As soon as we are alone, Kira gives me the look. The, you screwed up again look. “I am leaving. I am not spending our only weekend away in this place.” I don’t even try the, It’s not so bad tack, I agree. I also know that I can’t tell this woman, who is so proud of her business acumen, that after our initial look at the indoor/outdoor carpet and the upright aluminum shower with the plastic curtain, we would like to check out. I just couldn’t do it. “I don’t care.” Kira the shark says, “I’ll do it. I’ll tell her. This is bullshit. This is false advertising! We are staying in her guest bedroom! Look at the dead flies!” We sit on the bed, and it sags, Kira gives me another look. I hear Pat Sajak selling someone a vowel downstairs in the living room and I say, “Let’s go get a bite to eat.”

We go to a local pub/restaurant for dinner. Kira is fuming. You have to realize, by this Valentine’s Day we have kids. This is our first weekend, first NIGHT away in a really long time.

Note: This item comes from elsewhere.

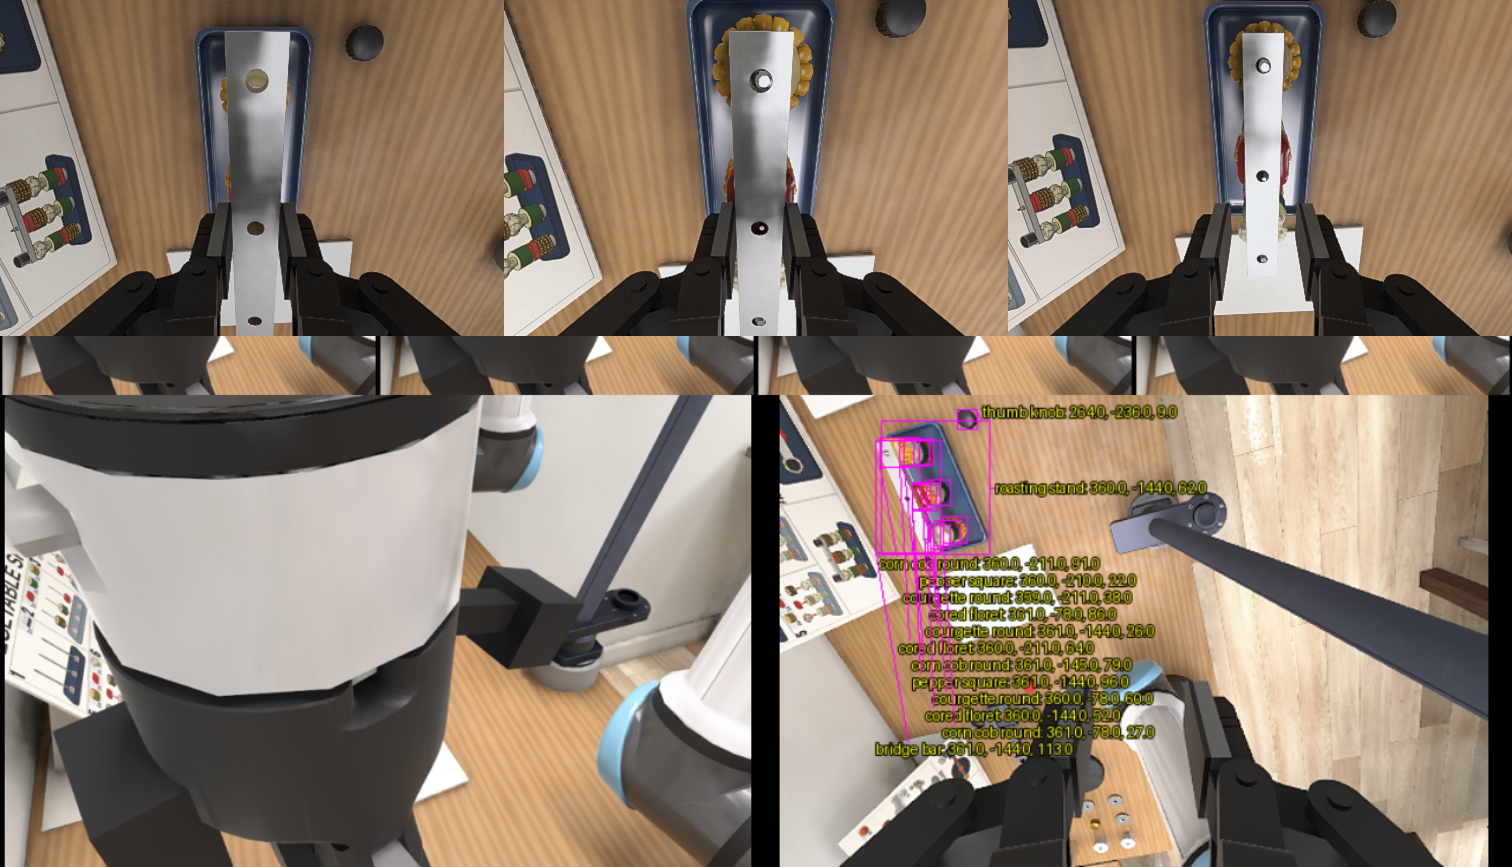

Wild eyed she says, “We’ll tell her we got an emergency call on our cell and we have to leave. Then we’ll go get a room somewhere else.” I hesitate. I think Sadie will see through it. I feel so bad. “I don’t think I can do that Sweetie. You can see how hard she’s worked, she’s so proud of herself. She’s such a sweet little old lady. She reminds me of…” And it hits me. “I know what that smell is! It smells like your Aunt Ann’s house.” The light bulb goes on over Kira’s head, “My god, you’re right! That’s what it is!” Now this isn’t a bad smell so much as a family smell, a Thanksgiving with relatives smell. NOT the smell you want on your first romantic getaway in two and a half years.

After a nice dinner and a few drinks I convince Kira that checking out would break Aunt Sadie’s heart. She relents and we make the best of our stay at The Cutter’s Loft. On Sunday morning as we are checking out, Aunt Sadie is begging us to sign the guest book. With Kira looking over my shoulder, we read the names in the guest book, both of them. And I realize that my guess that the last person to stay at Cutter’s Loft was during the Clinton Administration wasn’t far off. Wanting to write something funny, but not wanting to hurt Aunt Sadie’s feelings I write, “Just like staying with family.”